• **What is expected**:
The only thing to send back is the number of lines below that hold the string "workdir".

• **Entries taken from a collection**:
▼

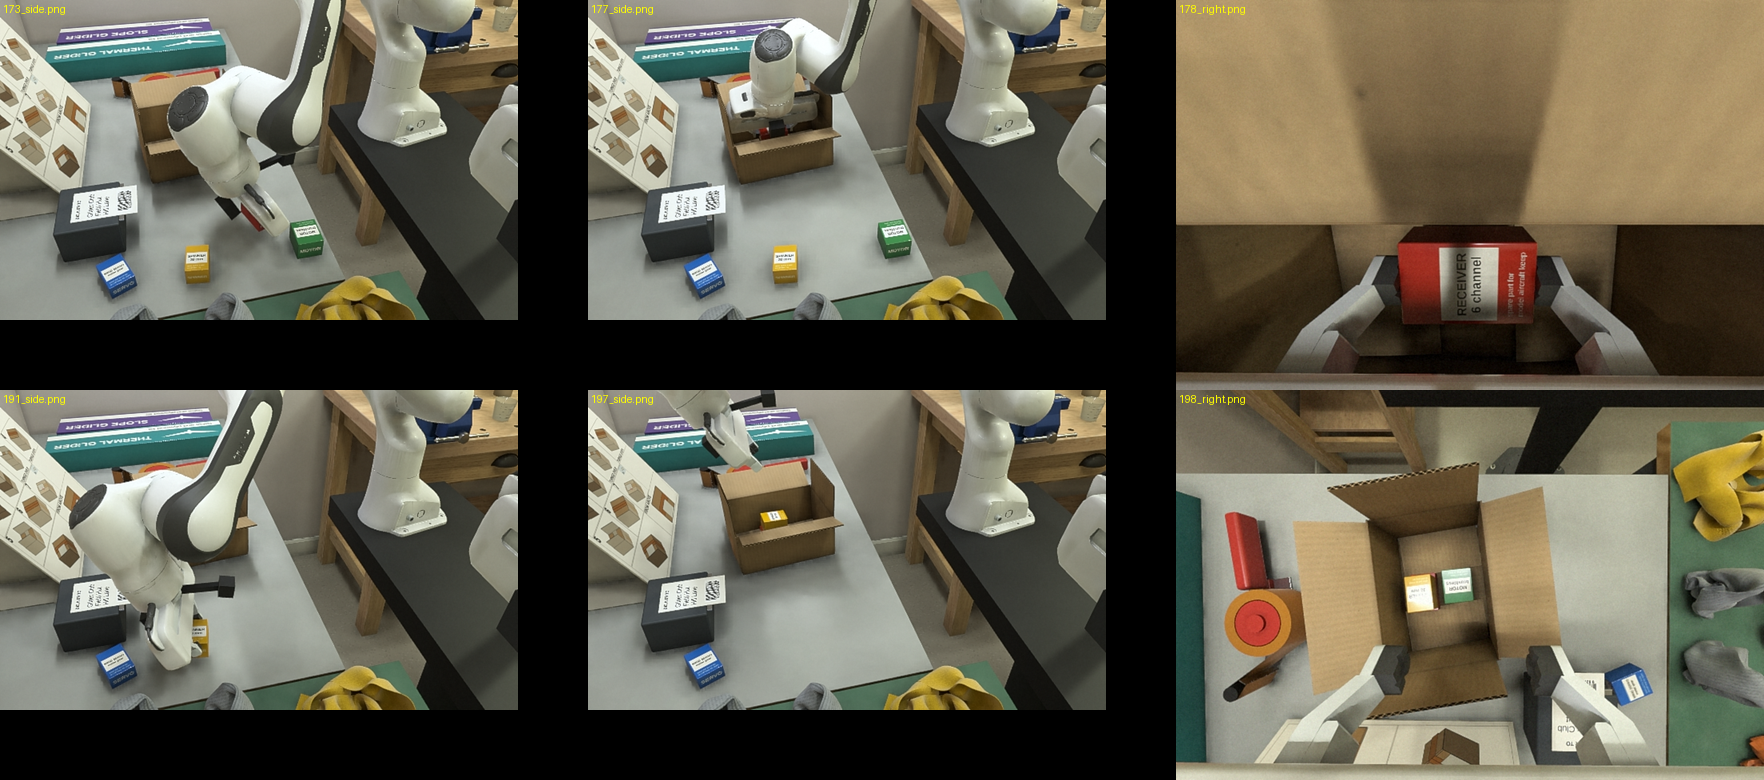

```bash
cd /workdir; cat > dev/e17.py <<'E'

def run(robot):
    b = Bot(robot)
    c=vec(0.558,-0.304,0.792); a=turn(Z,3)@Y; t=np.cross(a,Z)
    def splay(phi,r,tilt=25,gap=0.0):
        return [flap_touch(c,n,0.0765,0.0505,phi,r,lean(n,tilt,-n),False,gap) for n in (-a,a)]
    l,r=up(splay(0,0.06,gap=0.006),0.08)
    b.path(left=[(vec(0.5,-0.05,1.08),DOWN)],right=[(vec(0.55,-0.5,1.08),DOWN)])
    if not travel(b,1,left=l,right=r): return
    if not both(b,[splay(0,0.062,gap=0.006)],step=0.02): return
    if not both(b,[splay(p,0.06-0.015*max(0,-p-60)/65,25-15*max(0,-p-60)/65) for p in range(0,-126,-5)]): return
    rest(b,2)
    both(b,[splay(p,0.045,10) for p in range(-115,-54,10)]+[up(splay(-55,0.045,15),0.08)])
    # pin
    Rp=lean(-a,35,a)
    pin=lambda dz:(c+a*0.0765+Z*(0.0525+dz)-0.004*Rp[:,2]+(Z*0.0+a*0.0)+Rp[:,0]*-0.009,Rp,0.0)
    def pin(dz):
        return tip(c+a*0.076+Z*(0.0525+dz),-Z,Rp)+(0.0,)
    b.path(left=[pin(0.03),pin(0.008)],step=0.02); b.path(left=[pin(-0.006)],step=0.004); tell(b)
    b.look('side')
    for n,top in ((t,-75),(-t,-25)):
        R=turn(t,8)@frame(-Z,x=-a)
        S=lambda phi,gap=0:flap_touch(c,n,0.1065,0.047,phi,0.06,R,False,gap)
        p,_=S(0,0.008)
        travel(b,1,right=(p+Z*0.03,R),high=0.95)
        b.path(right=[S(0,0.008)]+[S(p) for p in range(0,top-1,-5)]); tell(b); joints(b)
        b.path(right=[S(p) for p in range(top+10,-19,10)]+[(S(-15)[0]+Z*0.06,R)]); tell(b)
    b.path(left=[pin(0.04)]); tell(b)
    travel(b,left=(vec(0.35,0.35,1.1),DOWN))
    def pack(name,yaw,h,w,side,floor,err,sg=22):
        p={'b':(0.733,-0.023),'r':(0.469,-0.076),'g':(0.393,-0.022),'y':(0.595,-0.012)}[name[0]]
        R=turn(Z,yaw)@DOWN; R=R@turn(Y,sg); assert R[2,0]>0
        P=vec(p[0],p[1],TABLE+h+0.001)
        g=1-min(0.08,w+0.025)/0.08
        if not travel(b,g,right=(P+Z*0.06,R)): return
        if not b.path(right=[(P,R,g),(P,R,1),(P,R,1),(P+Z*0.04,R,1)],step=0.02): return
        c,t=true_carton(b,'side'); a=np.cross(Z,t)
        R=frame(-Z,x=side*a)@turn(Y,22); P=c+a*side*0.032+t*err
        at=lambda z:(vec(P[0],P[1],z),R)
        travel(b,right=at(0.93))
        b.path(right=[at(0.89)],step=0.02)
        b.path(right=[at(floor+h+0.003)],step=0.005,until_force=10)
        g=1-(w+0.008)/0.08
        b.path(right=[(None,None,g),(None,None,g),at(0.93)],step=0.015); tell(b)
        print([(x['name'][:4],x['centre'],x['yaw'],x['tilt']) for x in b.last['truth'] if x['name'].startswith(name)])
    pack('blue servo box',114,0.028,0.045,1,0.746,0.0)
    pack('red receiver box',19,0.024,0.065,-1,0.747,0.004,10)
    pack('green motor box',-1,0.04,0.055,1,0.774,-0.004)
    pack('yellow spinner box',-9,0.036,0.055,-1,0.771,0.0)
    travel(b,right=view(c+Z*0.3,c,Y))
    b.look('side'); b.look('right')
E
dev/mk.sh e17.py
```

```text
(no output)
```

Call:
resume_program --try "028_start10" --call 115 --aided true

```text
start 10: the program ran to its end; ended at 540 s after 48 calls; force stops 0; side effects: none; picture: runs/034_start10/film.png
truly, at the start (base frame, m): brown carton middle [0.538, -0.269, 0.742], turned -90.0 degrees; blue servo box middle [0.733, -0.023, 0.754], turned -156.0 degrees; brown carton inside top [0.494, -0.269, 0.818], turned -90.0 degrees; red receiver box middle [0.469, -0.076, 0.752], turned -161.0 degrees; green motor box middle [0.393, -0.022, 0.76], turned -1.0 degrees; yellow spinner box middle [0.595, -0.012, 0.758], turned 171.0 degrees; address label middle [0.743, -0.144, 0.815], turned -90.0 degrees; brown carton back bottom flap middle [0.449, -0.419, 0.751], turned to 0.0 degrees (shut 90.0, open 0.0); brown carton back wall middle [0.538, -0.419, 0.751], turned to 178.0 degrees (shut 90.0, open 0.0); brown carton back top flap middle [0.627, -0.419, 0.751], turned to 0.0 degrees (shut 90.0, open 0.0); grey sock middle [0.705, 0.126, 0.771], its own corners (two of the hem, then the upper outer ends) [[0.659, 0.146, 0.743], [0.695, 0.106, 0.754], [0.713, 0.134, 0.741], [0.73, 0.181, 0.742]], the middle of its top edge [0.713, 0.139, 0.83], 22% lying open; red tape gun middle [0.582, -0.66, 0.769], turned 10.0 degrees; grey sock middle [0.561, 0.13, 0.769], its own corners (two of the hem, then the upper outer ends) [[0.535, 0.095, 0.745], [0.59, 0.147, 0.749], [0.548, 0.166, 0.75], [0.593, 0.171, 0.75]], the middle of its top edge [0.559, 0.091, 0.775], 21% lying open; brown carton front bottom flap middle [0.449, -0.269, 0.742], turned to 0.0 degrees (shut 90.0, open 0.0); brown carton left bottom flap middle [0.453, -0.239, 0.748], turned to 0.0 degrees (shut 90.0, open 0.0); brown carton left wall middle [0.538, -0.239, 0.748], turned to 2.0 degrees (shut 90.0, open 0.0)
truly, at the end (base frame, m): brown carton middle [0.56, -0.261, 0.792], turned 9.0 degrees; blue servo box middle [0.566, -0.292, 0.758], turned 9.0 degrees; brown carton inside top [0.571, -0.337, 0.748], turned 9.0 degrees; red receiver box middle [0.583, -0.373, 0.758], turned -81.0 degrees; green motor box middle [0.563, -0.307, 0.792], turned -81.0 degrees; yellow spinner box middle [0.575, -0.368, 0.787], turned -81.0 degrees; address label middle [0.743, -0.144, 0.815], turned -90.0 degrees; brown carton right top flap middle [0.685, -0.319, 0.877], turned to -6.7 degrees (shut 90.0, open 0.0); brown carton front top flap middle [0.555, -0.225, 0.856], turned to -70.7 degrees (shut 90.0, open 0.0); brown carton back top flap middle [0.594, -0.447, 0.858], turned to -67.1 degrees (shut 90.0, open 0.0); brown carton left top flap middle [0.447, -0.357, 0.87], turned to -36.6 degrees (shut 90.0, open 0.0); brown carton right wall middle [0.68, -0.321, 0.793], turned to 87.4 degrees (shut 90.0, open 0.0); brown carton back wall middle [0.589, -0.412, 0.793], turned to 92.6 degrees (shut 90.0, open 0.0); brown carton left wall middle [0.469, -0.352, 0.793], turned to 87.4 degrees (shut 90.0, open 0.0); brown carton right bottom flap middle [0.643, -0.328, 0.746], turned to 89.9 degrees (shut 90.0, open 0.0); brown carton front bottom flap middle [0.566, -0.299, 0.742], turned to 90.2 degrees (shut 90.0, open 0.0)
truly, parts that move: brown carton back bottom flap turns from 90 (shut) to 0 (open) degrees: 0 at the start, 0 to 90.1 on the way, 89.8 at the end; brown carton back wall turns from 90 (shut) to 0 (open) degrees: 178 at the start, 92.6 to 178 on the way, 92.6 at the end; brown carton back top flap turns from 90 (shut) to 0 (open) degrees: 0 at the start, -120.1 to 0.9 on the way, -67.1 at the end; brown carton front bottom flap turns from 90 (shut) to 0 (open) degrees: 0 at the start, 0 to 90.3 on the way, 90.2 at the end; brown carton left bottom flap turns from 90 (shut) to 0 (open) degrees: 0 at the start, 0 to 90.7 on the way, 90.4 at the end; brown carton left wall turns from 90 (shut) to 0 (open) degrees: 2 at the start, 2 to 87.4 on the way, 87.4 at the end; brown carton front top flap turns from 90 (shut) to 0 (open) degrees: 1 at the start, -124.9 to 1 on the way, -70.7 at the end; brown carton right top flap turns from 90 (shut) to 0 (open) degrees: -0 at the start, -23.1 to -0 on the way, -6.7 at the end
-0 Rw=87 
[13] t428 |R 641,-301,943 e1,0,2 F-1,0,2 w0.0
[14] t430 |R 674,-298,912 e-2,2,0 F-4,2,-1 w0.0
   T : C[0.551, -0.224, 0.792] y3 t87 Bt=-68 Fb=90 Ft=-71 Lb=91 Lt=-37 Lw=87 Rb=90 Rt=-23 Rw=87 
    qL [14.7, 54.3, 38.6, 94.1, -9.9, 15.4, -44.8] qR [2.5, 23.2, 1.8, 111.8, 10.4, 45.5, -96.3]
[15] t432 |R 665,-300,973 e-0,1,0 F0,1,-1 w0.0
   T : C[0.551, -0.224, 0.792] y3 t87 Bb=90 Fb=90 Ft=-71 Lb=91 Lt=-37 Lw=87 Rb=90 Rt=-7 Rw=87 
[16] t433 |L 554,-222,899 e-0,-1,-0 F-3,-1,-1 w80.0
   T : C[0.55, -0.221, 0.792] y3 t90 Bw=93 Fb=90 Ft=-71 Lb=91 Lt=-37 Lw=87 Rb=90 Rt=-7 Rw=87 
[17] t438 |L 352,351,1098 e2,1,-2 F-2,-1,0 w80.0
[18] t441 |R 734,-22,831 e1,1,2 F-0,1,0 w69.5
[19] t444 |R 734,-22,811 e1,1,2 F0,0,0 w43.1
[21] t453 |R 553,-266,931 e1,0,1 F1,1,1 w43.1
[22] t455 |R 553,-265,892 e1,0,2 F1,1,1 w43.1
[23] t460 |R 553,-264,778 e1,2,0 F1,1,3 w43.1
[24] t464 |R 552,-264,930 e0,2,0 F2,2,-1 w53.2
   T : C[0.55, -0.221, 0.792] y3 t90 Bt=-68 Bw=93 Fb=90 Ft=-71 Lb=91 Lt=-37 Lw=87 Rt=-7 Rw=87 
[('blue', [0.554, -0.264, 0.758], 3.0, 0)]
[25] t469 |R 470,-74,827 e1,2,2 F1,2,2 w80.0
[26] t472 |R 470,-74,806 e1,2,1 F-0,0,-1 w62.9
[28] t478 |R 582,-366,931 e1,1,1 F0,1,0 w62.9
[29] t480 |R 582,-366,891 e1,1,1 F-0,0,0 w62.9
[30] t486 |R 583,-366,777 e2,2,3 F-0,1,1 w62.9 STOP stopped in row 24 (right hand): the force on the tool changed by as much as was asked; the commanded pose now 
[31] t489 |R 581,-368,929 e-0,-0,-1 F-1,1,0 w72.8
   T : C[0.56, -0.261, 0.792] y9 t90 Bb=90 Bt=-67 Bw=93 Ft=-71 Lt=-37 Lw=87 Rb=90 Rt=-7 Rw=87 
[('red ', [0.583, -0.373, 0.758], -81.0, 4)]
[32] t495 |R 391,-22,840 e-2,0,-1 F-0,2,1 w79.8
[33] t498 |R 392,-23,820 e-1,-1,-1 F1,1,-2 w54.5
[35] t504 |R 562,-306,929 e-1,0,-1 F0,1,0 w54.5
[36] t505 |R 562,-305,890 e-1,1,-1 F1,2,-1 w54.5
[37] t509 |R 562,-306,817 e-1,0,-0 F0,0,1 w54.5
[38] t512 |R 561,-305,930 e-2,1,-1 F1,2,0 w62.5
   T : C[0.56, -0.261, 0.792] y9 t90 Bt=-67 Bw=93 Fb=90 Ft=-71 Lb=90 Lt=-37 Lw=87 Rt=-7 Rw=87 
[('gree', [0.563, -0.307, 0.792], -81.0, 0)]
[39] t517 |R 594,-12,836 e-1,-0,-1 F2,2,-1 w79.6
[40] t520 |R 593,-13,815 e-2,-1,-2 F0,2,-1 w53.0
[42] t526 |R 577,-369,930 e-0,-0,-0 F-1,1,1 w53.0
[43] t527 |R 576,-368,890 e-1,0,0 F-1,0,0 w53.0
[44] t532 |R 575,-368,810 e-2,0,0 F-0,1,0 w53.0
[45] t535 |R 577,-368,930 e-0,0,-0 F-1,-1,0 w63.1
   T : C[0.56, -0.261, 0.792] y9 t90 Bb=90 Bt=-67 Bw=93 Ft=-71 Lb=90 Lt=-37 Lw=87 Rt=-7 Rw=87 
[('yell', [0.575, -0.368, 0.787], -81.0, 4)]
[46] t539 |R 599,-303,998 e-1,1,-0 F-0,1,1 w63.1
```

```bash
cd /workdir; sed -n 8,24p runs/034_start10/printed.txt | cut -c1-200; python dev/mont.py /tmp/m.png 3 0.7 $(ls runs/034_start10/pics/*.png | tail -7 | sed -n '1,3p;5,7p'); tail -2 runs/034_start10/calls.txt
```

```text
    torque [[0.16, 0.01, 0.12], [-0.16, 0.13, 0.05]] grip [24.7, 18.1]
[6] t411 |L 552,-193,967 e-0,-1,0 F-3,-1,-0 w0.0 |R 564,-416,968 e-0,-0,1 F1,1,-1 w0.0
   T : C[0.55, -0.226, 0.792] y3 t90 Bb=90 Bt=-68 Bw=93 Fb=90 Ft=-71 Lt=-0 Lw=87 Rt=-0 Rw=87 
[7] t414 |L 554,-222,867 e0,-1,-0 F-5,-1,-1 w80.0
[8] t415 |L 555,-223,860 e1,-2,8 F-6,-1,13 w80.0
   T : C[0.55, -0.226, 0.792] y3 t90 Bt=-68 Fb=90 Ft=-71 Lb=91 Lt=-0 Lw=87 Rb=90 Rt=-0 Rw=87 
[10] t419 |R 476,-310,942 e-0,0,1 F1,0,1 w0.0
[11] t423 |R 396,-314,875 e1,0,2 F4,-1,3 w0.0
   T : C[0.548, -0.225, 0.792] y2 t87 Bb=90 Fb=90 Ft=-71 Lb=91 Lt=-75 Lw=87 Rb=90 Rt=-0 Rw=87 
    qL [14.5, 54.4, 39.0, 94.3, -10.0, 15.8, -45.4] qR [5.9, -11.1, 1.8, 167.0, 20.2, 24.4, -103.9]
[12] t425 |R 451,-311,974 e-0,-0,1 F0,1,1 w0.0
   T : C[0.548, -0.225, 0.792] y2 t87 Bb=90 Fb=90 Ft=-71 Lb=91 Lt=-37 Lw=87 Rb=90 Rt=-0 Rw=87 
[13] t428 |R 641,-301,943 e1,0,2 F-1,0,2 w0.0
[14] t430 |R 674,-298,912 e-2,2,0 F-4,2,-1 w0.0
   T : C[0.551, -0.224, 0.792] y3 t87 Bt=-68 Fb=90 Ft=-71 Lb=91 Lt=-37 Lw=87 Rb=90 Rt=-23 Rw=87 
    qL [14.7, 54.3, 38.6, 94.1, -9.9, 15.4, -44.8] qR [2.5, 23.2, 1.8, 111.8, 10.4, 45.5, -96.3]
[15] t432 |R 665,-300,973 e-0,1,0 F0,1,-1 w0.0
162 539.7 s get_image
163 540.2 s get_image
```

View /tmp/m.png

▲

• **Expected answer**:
2